Education Ministry to finalize reforms plan in 2018



Sun, 10 Sep 2017 - 10:10 GMT


Sun, 10 Sep 2017 - 10:10 GMT

Minister of Education Tarek Shawki – File Photo

Minister of Education Tarek Shawki – File Photo

CAIRO – 10 September 2017: Minister of Education Tarek Shawki presented on Sunday the ministry’s plan to develop the education system in Egypt to the committee in charge at the parliament. The minister announced the plan in a press conference Tuesday.

The ministry aims to finalize the new system by October 2018. The system includes changing the Thanaweya Amma system which in turn requires the Supreme Council of Universities to change the admission requirements for each school.

Thanaweya Amma is the third and final year of high school which qualifies students for colleges.
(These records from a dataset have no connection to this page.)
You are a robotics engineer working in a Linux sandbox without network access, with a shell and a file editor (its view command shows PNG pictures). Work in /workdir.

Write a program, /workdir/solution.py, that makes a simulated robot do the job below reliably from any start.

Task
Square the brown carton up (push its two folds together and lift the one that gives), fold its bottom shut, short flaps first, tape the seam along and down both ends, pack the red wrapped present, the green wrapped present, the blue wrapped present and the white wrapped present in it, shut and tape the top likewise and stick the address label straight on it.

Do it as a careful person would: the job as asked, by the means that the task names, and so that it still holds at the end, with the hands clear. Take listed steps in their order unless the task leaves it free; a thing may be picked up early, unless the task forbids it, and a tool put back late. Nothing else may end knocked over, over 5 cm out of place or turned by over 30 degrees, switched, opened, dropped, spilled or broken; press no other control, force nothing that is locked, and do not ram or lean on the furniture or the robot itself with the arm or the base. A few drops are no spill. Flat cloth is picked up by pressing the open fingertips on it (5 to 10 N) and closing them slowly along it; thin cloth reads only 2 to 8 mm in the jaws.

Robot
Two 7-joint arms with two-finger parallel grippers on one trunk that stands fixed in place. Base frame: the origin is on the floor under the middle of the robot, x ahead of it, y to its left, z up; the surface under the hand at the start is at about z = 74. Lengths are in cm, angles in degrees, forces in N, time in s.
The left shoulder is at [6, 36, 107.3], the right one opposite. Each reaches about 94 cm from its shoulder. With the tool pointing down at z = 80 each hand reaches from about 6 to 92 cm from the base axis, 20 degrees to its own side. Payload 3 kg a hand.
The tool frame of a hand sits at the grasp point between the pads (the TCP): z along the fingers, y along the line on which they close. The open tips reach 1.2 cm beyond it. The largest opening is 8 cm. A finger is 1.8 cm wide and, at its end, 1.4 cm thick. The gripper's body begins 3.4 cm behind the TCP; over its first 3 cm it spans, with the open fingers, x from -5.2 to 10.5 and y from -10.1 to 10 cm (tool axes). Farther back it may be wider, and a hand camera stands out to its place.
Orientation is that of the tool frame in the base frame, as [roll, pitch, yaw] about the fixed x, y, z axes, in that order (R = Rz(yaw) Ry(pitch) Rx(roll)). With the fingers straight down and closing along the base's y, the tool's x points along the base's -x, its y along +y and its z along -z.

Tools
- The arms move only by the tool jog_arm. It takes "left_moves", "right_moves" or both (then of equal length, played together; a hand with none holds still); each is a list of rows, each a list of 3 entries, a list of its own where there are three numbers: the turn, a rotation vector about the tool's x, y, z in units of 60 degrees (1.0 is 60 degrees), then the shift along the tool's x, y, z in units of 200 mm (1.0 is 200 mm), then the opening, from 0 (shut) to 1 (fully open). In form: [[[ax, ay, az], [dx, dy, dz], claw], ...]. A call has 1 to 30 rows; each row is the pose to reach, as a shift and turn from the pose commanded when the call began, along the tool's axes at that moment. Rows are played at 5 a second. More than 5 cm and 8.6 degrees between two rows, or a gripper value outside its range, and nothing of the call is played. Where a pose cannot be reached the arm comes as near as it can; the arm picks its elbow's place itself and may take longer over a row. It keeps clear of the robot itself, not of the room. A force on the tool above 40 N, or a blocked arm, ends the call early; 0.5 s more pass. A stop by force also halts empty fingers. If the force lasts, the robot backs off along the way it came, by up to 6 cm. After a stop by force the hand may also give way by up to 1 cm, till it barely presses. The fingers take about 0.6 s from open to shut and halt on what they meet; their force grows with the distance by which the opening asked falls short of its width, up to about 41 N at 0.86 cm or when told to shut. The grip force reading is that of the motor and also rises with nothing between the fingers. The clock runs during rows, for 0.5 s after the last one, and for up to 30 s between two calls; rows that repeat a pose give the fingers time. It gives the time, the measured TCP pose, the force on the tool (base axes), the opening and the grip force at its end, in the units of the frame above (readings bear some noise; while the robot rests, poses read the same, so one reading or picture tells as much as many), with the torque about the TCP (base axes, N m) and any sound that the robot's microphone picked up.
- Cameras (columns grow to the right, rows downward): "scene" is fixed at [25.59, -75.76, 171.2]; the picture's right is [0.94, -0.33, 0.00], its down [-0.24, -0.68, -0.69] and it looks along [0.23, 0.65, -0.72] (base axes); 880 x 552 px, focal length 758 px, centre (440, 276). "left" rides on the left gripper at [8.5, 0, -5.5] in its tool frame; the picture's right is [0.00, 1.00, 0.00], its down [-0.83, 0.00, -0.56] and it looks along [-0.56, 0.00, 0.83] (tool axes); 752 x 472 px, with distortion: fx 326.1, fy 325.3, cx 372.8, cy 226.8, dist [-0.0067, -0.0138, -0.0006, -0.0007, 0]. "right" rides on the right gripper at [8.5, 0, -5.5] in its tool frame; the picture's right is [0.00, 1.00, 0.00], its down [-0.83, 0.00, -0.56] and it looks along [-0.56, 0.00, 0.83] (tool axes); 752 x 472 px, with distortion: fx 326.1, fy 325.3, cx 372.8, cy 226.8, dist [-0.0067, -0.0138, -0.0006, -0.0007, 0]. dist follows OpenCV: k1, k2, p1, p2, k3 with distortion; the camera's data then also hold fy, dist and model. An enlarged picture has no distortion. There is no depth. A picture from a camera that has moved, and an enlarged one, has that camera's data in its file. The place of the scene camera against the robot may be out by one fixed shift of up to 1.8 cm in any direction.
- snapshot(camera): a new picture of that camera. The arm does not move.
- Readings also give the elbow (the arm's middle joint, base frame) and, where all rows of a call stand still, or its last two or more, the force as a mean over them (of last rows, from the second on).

Students’ grades have been concentrated in final exams only, making their total score the only determinant for their admission in different colleges which set the minimum required scores without any admission tests or personal interviews.

The ministry plans to make students take multiple exams, while preserving the booklet format, implemented in the academic year 2016-2017, which had almost eradicated cheating, common in the former format based mainly on essay questions easily predicted.

That format required pre-dominantly memorization rather than comprehension of the curriculum, which had created a huge informal sector of private lessons taught by school teachers who often purposefully neglected their role in class in order to push students to take such lessons.

The booklet format contains only MCQs and short answer questions to be answered in one exam sheet, unlike the older format comprising an answer sheet in addition to the questions sheet.

Teachers of Thanaweya Amma would receive different training from the one delivered to teachers in primary and middle schools. What’s more, the contracts and administrative affairs of teachers would be restructured to improve their living and professional conditions.

The ministry is also working on preserving its financial resources by shifting into a digital format of the curriculum saving the costs of printing books. In addition, children of martyrs or inured officers would be exempted from tuition fees in public schools.